Source: Anker, Kirsten. “Teaching ‘Indigenous peoples and the Law:’ Whose Law?’ Alternative Law Journal. Vol. 33, No. 3 (2008), 132 - 136. Retrieved from http://www.austlii.edu.au/au/journals/AltLawJl/2008/40.pdf.

Abstract:

            Dr. Kristen Anker is a professor of law at McGill University with a focus in Aboriginal Law and Indigenous legal traditions. In this short article, Anker discusses the difficulty of addressing Indigenous legal issues within the current monopolized eurocentric legal traditions that focus on statues and court cases. Anker’s main question is, how might Indigenous Law be genuinely incorporated into law curriculum at McGill University and other law schools across Canada? She concludes, for meaningful reconciliation to occur within the judicial system, the “monopoly on the idea of law” must be disregarded and replaced with an inclusive system that includes Indigenous Law and legal traditions.

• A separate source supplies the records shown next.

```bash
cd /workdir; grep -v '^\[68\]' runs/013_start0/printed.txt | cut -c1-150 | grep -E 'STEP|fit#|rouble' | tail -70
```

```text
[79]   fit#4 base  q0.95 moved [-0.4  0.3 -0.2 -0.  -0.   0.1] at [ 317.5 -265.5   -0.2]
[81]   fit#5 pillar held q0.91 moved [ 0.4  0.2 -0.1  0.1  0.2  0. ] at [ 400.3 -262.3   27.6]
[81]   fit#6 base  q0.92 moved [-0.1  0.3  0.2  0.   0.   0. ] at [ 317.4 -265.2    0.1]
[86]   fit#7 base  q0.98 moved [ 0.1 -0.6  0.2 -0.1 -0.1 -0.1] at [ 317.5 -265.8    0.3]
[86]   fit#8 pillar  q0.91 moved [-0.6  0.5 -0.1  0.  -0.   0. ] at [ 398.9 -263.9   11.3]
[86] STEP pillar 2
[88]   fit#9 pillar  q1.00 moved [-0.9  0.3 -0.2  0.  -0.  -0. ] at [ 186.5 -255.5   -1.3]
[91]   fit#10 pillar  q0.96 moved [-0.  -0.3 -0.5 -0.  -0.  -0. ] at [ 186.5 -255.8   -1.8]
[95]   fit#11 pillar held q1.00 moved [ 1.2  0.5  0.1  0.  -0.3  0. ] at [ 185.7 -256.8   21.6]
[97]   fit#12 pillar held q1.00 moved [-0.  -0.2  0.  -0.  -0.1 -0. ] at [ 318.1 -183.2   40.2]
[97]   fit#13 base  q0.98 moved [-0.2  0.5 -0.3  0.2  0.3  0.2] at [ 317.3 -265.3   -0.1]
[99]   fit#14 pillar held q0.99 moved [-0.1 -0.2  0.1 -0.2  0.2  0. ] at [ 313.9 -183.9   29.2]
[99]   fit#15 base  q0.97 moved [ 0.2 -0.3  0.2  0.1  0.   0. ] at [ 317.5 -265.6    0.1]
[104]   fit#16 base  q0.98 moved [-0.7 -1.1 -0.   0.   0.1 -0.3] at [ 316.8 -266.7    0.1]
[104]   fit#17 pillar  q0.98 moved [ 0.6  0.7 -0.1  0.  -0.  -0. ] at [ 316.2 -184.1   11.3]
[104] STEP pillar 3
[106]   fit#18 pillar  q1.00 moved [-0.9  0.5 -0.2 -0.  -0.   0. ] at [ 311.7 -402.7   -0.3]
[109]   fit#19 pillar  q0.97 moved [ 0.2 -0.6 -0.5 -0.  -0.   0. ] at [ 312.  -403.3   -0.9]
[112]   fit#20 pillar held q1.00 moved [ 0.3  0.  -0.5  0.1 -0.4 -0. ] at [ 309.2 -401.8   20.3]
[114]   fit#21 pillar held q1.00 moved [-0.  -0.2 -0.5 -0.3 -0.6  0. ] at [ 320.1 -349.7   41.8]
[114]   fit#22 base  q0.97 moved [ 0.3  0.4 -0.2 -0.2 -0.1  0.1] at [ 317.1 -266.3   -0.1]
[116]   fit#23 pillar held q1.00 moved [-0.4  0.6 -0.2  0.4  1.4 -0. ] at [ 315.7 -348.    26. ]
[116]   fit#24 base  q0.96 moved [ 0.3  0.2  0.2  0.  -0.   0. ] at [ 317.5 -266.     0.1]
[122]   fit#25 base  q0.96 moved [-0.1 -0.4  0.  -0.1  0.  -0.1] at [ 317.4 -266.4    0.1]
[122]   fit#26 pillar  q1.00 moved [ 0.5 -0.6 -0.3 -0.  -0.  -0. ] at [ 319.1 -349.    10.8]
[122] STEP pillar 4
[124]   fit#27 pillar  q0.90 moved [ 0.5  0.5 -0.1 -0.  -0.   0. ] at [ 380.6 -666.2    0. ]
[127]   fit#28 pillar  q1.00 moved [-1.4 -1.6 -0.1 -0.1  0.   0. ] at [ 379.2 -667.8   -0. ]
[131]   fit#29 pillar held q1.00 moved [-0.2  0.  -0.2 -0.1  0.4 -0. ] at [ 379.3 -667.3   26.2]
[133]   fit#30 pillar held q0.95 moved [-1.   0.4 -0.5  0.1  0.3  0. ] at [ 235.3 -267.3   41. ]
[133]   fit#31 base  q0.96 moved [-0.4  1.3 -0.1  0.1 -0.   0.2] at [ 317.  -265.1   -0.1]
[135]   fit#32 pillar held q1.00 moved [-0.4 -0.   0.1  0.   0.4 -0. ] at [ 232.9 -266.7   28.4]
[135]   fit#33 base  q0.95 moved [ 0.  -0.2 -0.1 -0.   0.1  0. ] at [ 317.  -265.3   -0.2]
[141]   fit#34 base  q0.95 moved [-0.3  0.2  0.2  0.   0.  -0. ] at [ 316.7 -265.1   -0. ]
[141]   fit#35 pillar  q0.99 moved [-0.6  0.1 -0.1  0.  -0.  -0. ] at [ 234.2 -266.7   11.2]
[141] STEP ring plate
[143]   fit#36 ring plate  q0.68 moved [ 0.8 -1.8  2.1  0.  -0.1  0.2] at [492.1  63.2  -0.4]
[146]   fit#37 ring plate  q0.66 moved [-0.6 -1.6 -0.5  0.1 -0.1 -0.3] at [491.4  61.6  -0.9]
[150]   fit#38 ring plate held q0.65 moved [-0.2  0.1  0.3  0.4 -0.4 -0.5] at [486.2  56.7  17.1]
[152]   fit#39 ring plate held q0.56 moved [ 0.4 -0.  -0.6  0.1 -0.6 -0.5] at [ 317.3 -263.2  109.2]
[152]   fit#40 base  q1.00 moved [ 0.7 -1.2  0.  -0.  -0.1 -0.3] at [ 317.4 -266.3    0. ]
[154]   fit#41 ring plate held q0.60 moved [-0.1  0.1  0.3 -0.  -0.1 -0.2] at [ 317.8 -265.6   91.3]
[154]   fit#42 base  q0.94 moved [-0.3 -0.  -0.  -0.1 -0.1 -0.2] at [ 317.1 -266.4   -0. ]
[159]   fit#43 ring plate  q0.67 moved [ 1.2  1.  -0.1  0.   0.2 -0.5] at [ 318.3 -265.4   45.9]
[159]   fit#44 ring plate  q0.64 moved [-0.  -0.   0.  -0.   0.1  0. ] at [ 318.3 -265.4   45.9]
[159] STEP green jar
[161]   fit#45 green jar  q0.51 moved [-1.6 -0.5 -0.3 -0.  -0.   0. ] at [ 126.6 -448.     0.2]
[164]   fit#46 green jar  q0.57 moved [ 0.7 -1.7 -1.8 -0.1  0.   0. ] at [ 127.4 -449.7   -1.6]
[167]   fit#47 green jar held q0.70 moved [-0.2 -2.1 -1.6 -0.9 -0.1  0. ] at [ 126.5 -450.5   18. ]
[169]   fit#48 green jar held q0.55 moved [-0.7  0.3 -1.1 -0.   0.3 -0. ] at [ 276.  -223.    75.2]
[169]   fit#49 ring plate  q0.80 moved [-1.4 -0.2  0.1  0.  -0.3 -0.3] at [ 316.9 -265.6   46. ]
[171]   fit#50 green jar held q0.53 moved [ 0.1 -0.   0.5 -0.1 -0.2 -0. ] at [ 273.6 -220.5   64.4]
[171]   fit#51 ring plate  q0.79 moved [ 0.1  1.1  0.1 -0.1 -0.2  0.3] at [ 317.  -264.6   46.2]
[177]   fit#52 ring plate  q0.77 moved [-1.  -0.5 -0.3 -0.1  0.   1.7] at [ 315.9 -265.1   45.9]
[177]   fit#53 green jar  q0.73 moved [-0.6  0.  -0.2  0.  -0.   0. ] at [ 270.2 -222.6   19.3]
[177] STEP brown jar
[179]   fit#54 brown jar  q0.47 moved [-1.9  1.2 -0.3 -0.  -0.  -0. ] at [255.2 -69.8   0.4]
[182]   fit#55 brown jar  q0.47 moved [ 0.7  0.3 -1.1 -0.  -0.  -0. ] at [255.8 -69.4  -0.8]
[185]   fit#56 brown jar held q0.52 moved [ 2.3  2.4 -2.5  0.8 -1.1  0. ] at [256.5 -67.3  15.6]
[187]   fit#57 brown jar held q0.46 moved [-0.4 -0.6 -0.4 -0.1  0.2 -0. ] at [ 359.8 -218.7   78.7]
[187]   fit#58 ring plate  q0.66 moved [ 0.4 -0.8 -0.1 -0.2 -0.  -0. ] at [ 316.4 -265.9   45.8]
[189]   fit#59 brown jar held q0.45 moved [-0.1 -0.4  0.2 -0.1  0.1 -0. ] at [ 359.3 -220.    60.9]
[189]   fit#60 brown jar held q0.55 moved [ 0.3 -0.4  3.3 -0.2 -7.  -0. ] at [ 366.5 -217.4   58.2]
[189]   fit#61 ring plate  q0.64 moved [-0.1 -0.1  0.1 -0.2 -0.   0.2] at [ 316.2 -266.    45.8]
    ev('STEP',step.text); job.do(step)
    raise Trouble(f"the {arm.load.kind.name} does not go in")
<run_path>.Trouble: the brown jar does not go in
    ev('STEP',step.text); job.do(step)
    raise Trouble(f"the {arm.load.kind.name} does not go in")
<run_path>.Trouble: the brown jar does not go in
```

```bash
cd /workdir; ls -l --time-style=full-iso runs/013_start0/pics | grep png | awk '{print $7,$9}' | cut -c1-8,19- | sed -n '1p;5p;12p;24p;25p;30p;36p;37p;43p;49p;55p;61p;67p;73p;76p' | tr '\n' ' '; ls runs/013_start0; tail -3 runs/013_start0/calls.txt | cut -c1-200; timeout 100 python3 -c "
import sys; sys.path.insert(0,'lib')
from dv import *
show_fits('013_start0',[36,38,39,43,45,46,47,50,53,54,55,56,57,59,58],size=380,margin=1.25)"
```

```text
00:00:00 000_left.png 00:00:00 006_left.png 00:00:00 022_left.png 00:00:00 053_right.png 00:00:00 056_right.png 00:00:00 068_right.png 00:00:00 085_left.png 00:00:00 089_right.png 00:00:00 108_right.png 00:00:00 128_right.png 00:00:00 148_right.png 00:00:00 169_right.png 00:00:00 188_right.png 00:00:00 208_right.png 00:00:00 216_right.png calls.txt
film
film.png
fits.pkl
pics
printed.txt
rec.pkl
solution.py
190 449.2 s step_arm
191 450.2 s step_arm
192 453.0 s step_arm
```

“The first stumbling block to designing a course that aimed to bring indigenous legal traditions into the conversation about law might even be that the university education system is itself so bound up in the epistemology and ontology shared by European-derived law — distinct subject matters, a reliance on written knowledge, the hierarchical structure of expertise, enlightenment rationality — that the classroom setting may effectively exclude the learning of indigenous law.” Page 134

“...learning indigenous law came in dreams as a result of ceremonies. It was deeply tied to language, to place, and to the specific individual. As in Australia, it may be that aspects of indigenous law are sacred and explicitly not publicly accessible for study.” Page 134

 

“It would be too easy, however, to receive this creation story in the category ‘myth’ and to exoticise it without questioning the assumption that Western law is opposite to myth. Both the ‘trans’ in transsystemic and the trickster of First Nations stories would have us question the standard order of things, so we next asked where non-indigenous law comes from in North America, and read some of the canonical texts (John Locke, the Royal Proclamation, the Marshall decisions) with mythological lenses, looking to see what it is that myths do: cover up paradoxes, explain the inexplicable, and account for how we get something out of nothing by situating it in the very distant past.” Page 134 - 135

Shirley Williams / Migizi ow-kwe

Shirley Williams is an elder and professor emeritus, Nishnaabemowin language, Indigenous studies at Trent University. She is Odawa-Ojibway, from Wikwemikong Unceded Indian Reserve, Manitoulin Island, Ontario.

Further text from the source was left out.